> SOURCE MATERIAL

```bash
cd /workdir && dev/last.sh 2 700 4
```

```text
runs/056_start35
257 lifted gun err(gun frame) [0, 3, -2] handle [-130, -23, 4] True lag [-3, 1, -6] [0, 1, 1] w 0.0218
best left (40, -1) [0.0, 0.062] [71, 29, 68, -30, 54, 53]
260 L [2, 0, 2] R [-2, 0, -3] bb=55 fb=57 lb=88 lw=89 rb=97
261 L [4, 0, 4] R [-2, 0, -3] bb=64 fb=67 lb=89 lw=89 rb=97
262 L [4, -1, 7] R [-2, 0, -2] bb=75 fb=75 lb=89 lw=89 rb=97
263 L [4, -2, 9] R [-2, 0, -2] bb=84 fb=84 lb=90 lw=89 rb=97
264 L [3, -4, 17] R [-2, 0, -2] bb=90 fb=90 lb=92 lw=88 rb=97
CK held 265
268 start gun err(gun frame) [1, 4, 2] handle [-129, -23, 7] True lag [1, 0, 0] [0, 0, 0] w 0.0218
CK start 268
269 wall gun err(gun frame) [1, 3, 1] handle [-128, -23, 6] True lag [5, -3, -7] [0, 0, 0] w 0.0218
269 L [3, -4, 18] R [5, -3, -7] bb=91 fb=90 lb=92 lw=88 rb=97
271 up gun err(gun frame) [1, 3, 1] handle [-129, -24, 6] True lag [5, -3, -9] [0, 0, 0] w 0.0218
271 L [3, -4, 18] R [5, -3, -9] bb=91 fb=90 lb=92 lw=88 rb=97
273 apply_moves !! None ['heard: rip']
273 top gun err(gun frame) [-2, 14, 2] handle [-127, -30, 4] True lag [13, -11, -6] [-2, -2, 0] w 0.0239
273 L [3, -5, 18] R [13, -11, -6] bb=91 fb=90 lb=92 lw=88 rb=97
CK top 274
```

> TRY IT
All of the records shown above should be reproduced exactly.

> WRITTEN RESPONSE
```bash
cd /workdir && dev/last.sh 2 700 4
```

```text
runs/056_start35
257 lifted gun err(gun frame) [0, 3, -2] handle [-130, -23, 4] True lag [-3, 1, -6] [0, 1, 1] w 0.0218
best left (40, -1) [0.0, 0.062] [71, 29, 68, -30, 54, 53]
260 L [2, 0, 2] R [-2, 0, -3] bb=55 fb=57 lb=88 lw=89 rb=97
261 L [4, 0, 4] R [-2, 0, -3] bb=64 fb=67 lb=89 lw=89 rb=97
262 L [4, -1, 7] R [-2, 0, -2] bb=75 fb=75 lb=89 lw=89 rb=97
263 L [4, -2, 9] R [-2, 0, -2] bb=84 fb=84 lb=90 lw=89 rb=97
264 L [3, -4, 17] R [-2, 0, -2] bb=90 fb=90 lb=92 lw=88 rb=97
CK held 265
268 start gun err(gun frame) [1, 4, 2] handle [-129, -23, 7] True lag [1, 0, 0] [0, 0, 0] w 0.0218
CK start 268
269 wall gun err(gun frame) [1, 3, 1] handle [-128, -23, 6] True lag [5, -3, -7] [0, 0, 0] w 0.0218
269 L [3, -4, 18] R [5, -3, -7] bb=91 fb=90 lb=92 lw=88 rb=97
271 up gun err(gun frame) [1, 3, 1] handle [-129, -24, 6] True lag [5, -3, -9] [0, 0, 0] w 0.0218
271 L [3, -4, 18] R [5, -3, -9] bb=91 fb=90 lb=92 lw=88 rb=97
273 apply_moves !! None ['heard: rip']
273 top gun err(gun frame) [-2, 14, 2] handle [-127, -30, 4] True lag [13, -11, -6] [-2, -2, 0] w 0.0239
273 L [3, -5, 18] R [13, -11, -6] bb=91 fb=90 lb=92 lw=88 rb=97
CK top 274
```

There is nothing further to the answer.